Eine Schwangerschaft dauert von der Befruchtung bis zur Geburt des Kindes im Durchschnitt 267 Tage (= 40 Schwangerschaftswochen). Das erste auffällige Anzeichen ist das Ausbleiben der Menstruation – da liegt die Befruchtung jedoch schon mindestens 14 Tage zurück. Während der Schwangerschaft (medizinisch Gravidität genannt) stellen sich alle Organsysteme der werdenden Mutter auf die Versorgung des wachsenden Kindes ein. Das Blutvolumen nimmt zu, die Blutgefäße erweitern sich, der Druck auf die Venen steigt, was mitunter zu Krampfadern führt. Jetzt muss die Schwangere auf ausreichende Versorgung mit Eisen, Jod und Mineralstoffen achten. Wichtig ist auch – vor allem in der Frühschwangerschaft – die Zufuhr von Folsäure. Frauen mit Kinderwunsch empfiehlt man deshalb, schon vor der Empfängnis ca. 0,4 mg Folsäure täglich als Nahrungsergänzung einzunehmen, damit sich der Fötus gesund entwickelt.
Mit diesen Beschwerden sollten Sie rechnen:
- Übelkeit und Erbrechen treten besonders in den ersten drei Monaten auf.
- Sodbrennen und Verstopfung, auf keinen Fall stark wirksame Abführmittel einnehmen, sie könnten Wehen auslösen!
- Niedriger Blutdruck äußert sich in Müdigkeit, Kopfschmerzen und Schwäche.
- Erhöhtes Schlafbedürfnis und Schlafstörungen.
- Häufiger Harndrang entsteht durch den Druck des Ungeborenen auf die Blase.
- Rückenschmerzen treten vermehrt in den letzten Monaten der Schwangerschaft auf, hier hilft sanfte Gymnastik, um die Bänder zu stärken.

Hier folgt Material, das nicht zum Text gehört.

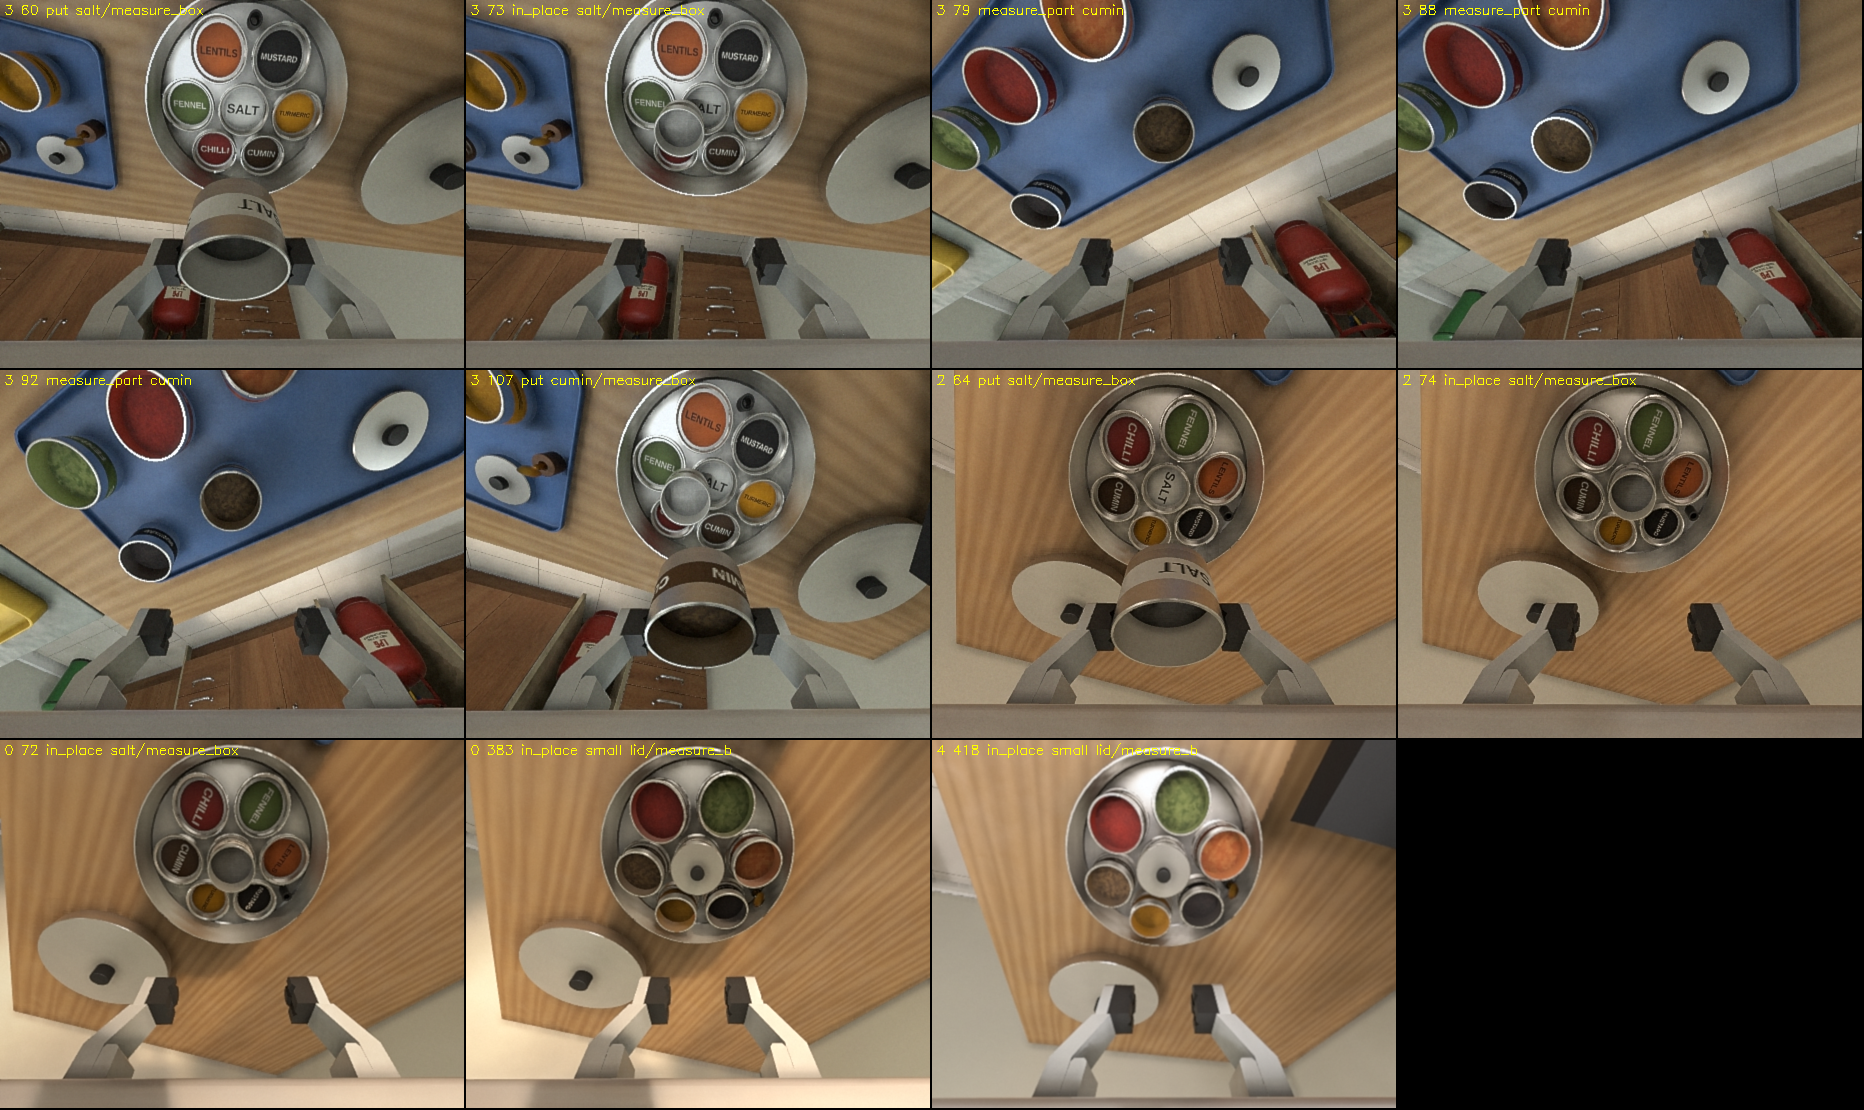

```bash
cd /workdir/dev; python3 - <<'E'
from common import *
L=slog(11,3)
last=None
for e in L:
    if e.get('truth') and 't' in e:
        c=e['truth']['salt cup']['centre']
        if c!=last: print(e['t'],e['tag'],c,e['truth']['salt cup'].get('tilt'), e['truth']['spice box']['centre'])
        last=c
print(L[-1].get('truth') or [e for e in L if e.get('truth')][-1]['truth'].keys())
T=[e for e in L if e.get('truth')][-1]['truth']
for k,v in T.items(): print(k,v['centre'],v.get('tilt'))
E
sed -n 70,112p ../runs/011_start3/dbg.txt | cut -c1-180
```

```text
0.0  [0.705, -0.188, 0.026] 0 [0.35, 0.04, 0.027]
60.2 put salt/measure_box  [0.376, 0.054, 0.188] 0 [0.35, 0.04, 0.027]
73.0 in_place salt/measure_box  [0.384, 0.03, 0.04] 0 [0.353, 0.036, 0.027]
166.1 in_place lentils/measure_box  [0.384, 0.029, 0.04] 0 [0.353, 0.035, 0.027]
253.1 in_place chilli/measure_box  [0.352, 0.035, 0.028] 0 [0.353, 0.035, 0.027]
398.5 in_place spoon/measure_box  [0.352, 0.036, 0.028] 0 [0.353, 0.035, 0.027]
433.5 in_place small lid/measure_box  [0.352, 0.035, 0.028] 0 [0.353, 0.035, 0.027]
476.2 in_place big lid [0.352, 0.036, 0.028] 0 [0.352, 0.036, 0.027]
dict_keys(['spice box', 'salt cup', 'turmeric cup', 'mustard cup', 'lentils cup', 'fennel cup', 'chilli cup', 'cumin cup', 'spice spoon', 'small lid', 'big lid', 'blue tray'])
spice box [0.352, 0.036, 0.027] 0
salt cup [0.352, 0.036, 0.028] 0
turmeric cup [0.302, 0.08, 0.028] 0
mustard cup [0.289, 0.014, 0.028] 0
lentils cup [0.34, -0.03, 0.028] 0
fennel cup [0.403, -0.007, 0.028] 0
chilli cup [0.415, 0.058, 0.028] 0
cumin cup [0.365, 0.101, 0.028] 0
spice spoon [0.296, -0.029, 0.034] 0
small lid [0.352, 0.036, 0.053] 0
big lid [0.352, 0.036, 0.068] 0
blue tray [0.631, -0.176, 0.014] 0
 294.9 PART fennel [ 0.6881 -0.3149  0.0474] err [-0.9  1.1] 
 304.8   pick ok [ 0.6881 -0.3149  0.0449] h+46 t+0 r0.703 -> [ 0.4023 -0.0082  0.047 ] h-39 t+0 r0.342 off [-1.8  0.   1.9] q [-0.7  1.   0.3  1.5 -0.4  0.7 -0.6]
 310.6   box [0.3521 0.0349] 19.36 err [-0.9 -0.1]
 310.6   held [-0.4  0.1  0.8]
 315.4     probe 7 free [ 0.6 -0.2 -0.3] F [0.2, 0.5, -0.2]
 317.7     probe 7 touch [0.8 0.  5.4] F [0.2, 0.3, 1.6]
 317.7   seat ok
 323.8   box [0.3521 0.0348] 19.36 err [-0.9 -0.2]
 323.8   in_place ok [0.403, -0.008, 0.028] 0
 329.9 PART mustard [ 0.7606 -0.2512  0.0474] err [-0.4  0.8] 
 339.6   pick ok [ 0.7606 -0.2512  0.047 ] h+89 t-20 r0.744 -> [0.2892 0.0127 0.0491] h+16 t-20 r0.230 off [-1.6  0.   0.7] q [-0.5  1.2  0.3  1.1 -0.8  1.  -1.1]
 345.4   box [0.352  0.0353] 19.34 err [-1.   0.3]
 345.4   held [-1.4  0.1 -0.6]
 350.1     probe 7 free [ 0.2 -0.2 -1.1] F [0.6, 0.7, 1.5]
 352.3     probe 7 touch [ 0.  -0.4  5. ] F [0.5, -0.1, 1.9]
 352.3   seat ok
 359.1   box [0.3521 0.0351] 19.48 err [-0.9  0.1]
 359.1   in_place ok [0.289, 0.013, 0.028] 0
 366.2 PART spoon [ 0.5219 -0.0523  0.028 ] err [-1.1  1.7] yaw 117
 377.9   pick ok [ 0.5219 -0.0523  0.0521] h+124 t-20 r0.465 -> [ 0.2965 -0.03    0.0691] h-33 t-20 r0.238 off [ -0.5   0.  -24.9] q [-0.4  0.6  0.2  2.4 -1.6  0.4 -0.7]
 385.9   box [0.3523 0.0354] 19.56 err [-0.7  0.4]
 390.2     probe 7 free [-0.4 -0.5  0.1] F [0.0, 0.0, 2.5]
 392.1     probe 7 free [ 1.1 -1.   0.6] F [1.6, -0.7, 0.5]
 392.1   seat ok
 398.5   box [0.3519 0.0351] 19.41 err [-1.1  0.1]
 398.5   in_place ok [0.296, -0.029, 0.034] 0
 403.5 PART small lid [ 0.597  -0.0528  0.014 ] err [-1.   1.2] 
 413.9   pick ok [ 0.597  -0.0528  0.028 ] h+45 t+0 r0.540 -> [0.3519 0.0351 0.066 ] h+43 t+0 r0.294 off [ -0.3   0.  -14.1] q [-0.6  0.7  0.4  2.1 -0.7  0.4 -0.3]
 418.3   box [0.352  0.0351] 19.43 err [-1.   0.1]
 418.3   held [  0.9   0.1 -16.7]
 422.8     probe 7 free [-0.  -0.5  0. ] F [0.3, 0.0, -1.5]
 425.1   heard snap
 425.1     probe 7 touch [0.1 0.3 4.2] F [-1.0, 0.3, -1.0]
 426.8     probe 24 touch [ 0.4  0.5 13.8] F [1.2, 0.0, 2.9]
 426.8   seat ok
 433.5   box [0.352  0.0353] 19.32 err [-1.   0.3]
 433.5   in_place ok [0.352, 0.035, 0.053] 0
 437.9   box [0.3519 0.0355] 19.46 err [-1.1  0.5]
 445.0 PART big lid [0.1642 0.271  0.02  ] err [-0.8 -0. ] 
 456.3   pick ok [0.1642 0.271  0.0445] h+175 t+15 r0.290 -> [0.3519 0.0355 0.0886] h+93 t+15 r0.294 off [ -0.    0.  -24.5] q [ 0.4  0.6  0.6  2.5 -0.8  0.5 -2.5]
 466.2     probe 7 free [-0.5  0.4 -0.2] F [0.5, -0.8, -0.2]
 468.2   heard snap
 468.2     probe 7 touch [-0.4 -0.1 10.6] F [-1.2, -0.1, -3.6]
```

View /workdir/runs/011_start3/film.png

Nehmen Sie unbedingt die Termine zur Schwangerschaftsvorsorge wahr und informieren Sie Ihren Frauenarzt über Ihre Beschwerden. Er kann Ihnen geeignete Maßnahmen empfehlen oder Medikamente verschreiben.
Durch die Bauchwand kann das Baby Stimmen und Berührungen frühzeitig wahrnehmen. Schon jetzt können Sie zu ihm eine Beziehung aufbauen.
So entwickelt sich das Kind:
Etwa am 7. Tag nach der Empfängnis nistet sich die befruchtete Eizelle in die Gebärmutter ein. Gleichzeitig entwickeln sich der Mutterkuchen (Plazenta) und die Eihäute, welche die Fruchtblase bilden. Das Ungeborene schwimmt geschützt im Fruchtwasser und ist durch die Nabelschnur mit dem Mutterkuchen verbunden. Schon in der 4. Woche beginnen Kopf und Herz sich herauszubilden. Das Geschlecht ist ab der 8. Woche erkennbar. Am Ende der 12. Woche sind alle Organe in der Anlage vorhanden. In den ersten drei Monaten ist der Embryo gegenüber äußeren Einflüssen sehr empfindlich. Seien Sie deshalb sehr vorsichtig, z. B. mit Medikamenten oder heftigen Sportarten, und meiden Sie Menschen mit evtl. ansteckenden Krankheiten. Ab der 18. bis 20. Woche spürt die Schwangere die ersten Bewegungen des Kindes. Sechs Wochen vor dem errechneten Geburtstermin beginnt der Mutterschutz: Die Kliniktasche sollte dann schon gepackt sein für den Fall, dass die Geburt eher als erwartet beginnt. Wird der Geburtstermin überschritten, sind sehr engmaschige Kontrollen beim Arzt nötig, um sicherzustellen, dass das Kind noch ausreichend versorgt wird. Im Zweifelsfall wird die Geburt eingeleitet.